C. Vijaya Lakshmi And Anr. vs N. Siva Bagiyam And Anr. on 11 July, 1996

Equivalent citations: 1997ACJ799, 1996(2)CTC136

Author: P. Sathasivam

Bench: P. Sathasivam

ORDER
 

P. Sathasivam, J.
 

1. Claimants in M.C.O.P. No. 1183 of 1989 on the file of Motor Accidents Claims Tribunal (Principal District Judge), Salem are the appellants in the above appeal. The appellants/claimants are the parents of the deceased Thilagavathy. In the accident that took place on 14.3.89 due to the negligence of the driver of the first respondent herein, the claimant's daughter sustained grievous injuries and after taking treatment for nearly nine days, she succumbed to the injuries on 23.3.89. According to the claimants, the deceased was their first daughter and she was a doctor, they are not having a son, and at the time of the accident, the deceased was contributing a sum of Rs. 2000 to the claimants. After claiming under various heads, altogether they prayed for a compensation of Rs. 5,00,000 for the death of their first daughter.

2. The Tribunal, on the basis of the available evidence passed an award for Rs. 1, 55,000 with interest at 12 per cent from the date of petition in favour of the claimants. Aggrieved by the quantum of compensation, the appellants have filed the present appeal before this Court. Since this is an appeal only for enhancement of compensation, we are not discussing the facts leading to the accident and negligence aspect. We have to consider whether the award of Tribunal is just and proper in the light of the evidence adduced by the parties.

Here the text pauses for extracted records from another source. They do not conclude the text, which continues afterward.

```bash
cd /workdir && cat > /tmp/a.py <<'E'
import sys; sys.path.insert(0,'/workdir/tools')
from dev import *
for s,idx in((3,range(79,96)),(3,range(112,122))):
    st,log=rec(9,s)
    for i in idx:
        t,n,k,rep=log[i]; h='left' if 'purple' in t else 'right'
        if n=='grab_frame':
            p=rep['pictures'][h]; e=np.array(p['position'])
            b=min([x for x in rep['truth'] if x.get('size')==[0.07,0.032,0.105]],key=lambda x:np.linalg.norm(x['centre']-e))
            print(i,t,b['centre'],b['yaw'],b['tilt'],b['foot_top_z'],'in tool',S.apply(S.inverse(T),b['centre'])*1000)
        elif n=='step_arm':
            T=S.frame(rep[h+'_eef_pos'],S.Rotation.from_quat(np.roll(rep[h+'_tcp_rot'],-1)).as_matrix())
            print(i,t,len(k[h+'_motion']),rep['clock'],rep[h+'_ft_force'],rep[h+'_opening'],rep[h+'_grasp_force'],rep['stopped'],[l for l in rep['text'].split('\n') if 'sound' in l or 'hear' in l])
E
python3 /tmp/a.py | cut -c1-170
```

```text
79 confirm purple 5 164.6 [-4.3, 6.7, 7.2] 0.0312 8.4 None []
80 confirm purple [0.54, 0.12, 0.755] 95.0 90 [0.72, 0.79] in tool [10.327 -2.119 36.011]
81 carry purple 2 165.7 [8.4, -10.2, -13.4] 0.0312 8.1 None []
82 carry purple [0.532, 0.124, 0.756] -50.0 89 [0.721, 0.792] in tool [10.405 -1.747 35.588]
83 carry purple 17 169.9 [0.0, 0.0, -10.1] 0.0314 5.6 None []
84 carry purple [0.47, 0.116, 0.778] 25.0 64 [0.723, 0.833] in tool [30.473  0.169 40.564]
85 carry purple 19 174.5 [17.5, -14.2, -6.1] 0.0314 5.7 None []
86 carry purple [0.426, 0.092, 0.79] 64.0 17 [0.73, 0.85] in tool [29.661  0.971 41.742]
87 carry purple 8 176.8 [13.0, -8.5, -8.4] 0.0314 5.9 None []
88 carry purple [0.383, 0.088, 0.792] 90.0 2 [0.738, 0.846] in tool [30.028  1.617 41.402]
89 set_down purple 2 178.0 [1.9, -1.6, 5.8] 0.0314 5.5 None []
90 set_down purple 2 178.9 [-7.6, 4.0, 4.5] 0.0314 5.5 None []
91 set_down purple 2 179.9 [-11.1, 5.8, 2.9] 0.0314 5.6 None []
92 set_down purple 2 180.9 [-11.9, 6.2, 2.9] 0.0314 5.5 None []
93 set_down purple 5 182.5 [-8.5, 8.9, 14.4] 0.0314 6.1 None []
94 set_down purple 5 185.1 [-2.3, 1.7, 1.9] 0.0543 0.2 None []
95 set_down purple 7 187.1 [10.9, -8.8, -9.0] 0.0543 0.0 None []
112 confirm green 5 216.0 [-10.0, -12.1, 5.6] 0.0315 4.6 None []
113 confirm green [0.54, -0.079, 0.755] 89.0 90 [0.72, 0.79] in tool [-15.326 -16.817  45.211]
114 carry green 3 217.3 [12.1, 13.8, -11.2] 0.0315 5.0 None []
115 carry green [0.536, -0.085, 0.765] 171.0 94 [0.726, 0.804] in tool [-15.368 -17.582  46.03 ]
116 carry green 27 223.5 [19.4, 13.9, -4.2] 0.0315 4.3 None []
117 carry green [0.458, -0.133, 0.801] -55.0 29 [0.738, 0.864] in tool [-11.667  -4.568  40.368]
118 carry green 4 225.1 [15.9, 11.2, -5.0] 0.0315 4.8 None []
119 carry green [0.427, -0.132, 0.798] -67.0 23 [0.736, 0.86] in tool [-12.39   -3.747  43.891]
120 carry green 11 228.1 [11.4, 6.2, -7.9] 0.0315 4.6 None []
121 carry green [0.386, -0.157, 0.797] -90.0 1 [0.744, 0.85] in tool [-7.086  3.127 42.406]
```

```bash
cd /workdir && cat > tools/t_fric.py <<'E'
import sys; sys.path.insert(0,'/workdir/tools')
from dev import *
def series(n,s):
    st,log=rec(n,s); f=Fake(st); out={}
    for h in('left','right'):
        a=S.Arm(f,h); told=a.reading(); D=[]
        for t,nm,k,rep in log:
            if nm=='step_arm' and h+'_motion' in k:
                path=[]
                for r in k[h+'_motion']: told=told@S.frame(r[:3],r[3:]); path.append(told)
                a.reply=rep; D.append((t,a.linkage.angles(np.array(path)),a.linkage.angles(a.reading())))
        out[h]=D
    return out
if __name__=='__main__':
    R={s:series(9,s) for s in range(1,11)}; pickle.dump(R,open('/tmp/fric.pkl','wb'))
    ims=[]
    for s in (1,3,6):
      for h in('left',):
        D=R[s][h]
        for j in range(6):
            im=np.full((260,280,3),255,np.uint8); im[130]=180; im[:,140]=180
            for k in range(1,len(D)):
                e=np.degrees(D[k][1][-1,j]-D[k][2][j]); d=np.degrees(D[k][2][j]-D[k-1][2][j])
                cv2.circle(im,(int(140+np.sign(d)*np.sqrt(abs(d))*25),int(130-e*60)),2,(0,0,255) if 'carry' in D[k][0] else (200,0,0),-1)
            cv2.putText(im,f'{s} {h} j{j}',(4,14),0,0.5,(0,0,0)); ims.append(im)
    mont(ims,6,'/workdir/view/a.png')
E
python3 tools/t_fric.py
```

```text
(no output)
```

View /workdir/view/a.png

3. In order to substantiate the claim, the father of the deceased, 2nd claimant was examined as P.W.I. The deceased was aged about 21 years at the time of the accident and she died as a spinster. It is the evidence of P.W.I that the deceased was their first daughter and they are having one more daughter studying in the high school. He also deposed that except the above mentioned two daughters, they are not having any other children. Through P.W.1. Exs. A-l to A-22 were marked. Ex. A-l is an appointment order issued by District Health Officer, Salem. Ex. A-22 is salary certificate of the deceased which shows that she was getting a total sum of Rs. 3,068 as pay and allowances at the time of accident Exs. A-2 to A-16 relate to medical expenses, expenses for boarding and lodging at Vellore for taking treatment for the period from 14.9.89 to 23,9.89. He has also deposed that the mother of the first claimant is still alive and the father of the 2nd claimant is aged about 93. He further deposed that in his family normally they lived upto 80 and he himself is a leading practitioner at Salem Town. The Tribunal considering the fact that the deceased was getting more than Rs. 3,000 come to the conclusion that the deceased would have contributed a minimum sum of Rs. 500 to her mother and another Rs,5()0 to her father and after noting that the first claimant is aged about 58 years and second claimant 64 years, the Tribunal applied 17 years multiplier for first claimant and 10 years multiplier for second claimant. In the above manner, the court below arrived a sum of Rs. 1,62,000 as pecuniary loss out of which it deducted 20 per cent towards lumpsum payment. After the said deduction, the court below arrived a sum of Rs. 1,29,600 as compensation for the loss of live. Thereafter the Tribunal on the basis of the evidence of P.W. 1 and in the light of Exs. A-2 to A-16 fixed a sum of Rs. 25,000 towards medical expenses at Vellore and transport charges. After adding the said amount, the court below has passed an award of Rs. 1,55,000 with interest at 12 per cent from the date of petition.

4. Mr. R.M. Krishnaraju, learned counsel for the appellants submitted that even though both the claimants are not dependents of their deceased daughter, as legal representatives, they are entitled to get compensation. He also submitted that inasmuch as the deceased was a doctor aged about 27 years at the time of the accident and in the light of Exs.A-1 and A-22, the award of the Tribunal is very low and he prayed for enhancement of compensation as claimed in the said O.P. Except the compensation for the loss of life, he has no grievance with regard to the award fixed in other respects. Though the respondents, owner of the vehicle and Insurance Company have been served, none represented before us.

5. We have carefully considered the arguments of the learned counsel for the appellants.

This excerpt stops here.